After Stalin's death, Armenian discontent began to be voiced. In 1963, around 2,500 Karabakh Armenians signed a petition calling for Karabakh to be put under Armenian control or to be transferred to Russia. The same year saw violent clashes in Stepanakert, leading to the death of 18 Armenians. In 1965 and 1977, there were large demonstrations in Yerevan calling to unify Karabakh with Armenia.
In 1985, Mikhail Gorbachev came to power as the new general secretary of the Soviet Union and began implementing plans to reform the Soviet Union through his policies of perestroika and glasnost. Many Armenians took advantage of the unprecedented opening of political expression offered by his policies and brought the issue of Nagorno-Karabakh back into the spotlight. Karabakh Armenian leaders complained that the region had neither Armenian language textbooks in schools nor in television broadcasting, and that Azerbaijan's Communist Party General Secretary Heydar Aliyev had attempted to "Azerify" the region by increasing the influence and number of Azerbaijanis living in Nagorno-Karabakh while at the same time pressuring its Armenian population to emigrate. Over the course of seventy years, the Armenian population of Karabakh had dwindled to nearly three-quarters of the total population by the late 1980s.
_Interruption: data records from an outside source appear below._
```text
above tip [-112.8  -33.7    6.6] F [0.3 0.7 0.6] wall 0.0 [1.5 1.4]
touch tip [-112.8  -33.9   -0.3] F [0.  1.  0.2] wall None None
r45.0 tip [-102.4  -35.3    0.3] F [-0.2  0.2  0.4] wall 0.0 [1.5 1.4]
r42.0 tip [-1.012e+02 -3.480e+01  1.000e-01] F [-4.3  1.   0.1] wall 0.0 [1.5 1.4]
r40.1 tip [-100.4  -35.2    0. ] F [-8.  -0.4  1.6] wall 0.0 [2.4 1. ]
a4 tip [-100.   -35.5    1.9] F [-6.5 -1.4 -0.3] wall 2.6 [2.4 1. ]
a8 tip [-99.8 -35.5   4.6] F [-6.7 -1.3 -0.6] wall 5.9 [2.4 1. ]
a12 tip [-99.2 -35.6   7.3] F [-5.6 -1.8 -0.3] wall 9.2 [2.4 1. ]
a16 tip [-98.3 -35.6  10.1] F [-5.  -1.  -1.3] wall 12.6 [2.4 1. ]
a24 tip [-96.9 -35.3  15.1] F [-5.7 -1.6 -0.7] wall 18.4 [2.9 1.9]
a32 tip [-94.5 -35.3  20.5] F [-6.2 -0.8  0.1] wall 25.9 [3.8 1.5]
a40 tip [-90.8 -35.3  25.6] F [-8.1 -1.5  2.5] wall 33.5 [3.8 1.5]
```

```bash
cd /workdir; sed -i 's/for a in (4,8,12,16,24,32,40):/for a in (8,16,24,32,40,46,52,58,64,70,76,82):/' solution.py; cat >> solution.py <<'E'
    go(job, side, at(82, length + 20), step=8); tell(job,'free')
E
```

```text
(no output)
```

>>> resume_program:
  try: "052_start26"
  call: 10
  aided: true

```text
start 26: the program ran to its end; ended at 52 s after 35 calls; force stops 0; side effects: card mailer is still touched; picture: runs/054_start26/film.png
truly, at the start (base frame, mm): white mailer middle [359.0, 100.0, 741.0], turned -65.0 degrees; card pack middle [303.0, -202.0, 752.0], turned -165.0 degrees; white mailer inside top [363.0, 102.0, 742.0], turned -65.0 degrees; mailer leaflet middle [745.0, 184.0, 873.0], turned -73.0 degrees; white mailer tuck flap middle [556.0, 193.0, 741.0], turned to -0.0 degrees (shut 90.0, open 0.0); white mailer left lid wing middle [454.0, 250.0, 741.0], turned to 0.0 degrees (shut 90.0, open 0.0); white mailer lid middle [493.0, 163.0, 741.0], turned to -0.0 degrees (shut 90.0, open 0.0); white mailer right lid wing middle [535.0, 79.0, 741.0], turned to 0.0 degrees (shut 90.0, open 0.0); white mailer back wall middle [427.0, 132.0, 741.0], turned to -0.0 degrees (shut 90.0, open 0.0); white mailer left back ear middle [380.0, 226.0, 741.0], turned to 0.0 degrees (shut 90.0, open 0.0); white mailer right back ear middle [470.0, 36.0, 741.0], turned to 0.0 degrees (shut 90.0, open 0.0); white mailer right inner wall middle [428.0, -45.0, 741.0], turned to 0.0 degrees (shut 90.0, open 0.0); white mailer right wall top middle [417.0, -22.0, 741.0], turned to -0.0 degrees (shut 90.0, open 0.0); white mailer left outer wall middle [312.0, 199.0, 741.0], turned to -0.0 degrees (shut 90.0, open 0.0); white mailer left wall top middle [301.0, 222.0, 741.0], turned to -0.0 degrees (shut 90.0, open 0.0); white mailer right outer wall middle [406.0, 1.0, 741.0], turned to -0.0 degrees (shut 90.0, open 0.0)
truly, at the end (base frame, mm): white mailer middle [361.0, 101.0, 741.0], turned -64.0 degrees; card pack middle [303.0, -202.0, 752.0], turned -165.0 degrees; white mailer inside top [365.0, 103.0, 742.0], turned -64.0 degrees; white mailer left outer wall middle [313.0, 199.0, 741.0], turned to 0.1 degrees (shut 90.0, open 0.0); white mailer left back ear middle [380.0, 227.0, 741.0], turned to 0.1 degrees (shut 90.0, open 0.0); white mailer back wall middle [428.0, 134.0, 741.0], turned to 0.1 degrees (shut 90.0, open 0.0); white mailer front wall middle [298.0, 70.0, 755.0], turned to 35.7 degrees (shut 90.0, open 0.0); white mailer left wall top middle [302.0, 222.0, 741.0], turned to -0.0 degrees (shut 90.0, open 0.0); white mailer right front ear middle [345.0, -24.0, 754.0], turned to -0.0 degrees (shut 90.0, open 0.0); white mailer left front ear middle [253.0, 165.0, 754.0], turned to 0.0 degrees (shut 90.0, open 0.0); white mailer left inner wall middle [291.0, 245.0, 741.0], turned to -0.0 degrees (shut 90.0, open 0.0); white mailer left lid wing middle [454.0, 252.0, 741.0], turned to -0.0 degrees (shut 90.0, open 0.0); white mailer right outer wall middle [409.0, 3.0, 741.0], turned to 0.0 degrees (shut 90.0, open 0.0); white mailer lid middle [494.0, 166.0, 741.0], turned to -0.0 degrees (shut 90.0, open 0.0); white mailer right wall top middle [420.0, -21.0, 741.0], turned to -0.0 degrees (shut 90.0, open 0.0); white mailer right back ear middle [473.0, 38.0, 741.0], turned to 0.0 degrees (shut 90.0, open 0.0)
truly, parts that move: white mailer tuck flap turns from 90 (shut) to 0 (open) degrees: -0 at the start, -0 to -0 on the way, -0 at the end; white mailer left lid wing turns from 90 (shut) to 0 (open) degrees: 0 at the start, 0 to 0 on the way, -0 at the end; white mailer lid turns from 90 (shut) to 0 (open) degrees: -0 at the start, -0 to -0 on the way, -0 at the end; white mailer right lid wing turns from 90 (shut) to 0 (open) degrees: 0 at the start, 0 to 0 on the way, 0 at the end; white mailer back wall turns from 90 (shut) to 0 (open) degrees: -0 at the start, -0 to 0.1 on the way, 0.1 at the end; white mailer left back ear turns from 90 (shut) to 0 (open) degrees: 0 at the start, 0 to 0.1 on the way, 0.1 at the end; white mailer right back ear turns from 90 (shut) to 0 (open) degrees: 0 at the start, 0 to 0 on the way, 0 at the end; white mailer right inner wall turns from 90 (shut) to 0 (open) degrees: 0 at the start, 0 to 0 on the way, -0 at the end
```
In February 1988, Armenians began protesting and staging workers' strikes in Yerevan, demanding unification with the enclave. On 20 February 1988, the leaders of the regional Soviet of Karabakh voted in favour of unifying the autonomous region with Armenia in a resolution.

Operation Ring

In early 1991, President Gorbachev held a special countrywide referendum called the Union Treaty which would decide if the Soviet republics would remain together. Newly elected non-communist leaders had come to power in the Soviet republics, including Boris Yeltsin in Russia, Levon Ter-Petrosyan in Armenia, and Ayaz Mutalibov in Azerbaijan. Armenia and five other republics boycotted the referendum.
As many Armenians and Azerbaijanis in Karabakh began acquiring arms located in caches throughout Karabakh, Mutalibov turned to Gorbachev for support in launching a joint military operation in order to disarm Armenian militants in the region. Codenamed Operation Ring, Soviet forces, acting in conjunction with the local Azerbaijani OMON, entered villages in the Shahumyan region and began to forcibly expel their Armenian inhabitants. The operation involved the use of ground troops, armored vehicles and artillery. The deportations of the Armenian civilians was accompanied by allegations of gross human rights violations.
Operation Ring was viewed by many Soviet and Armenian government officials as a heavy-handed attempt by Moscow to intimidate the Armenian populace and forced them to give up their demands for unification. In the end, the operation proved counter-productive, with the violence only reinforcing the belief among Armenians that armed resistance remained the only solution to the conflict. The initial Armenian resistance inspired volunteers to start forming irregular volunteer detachments.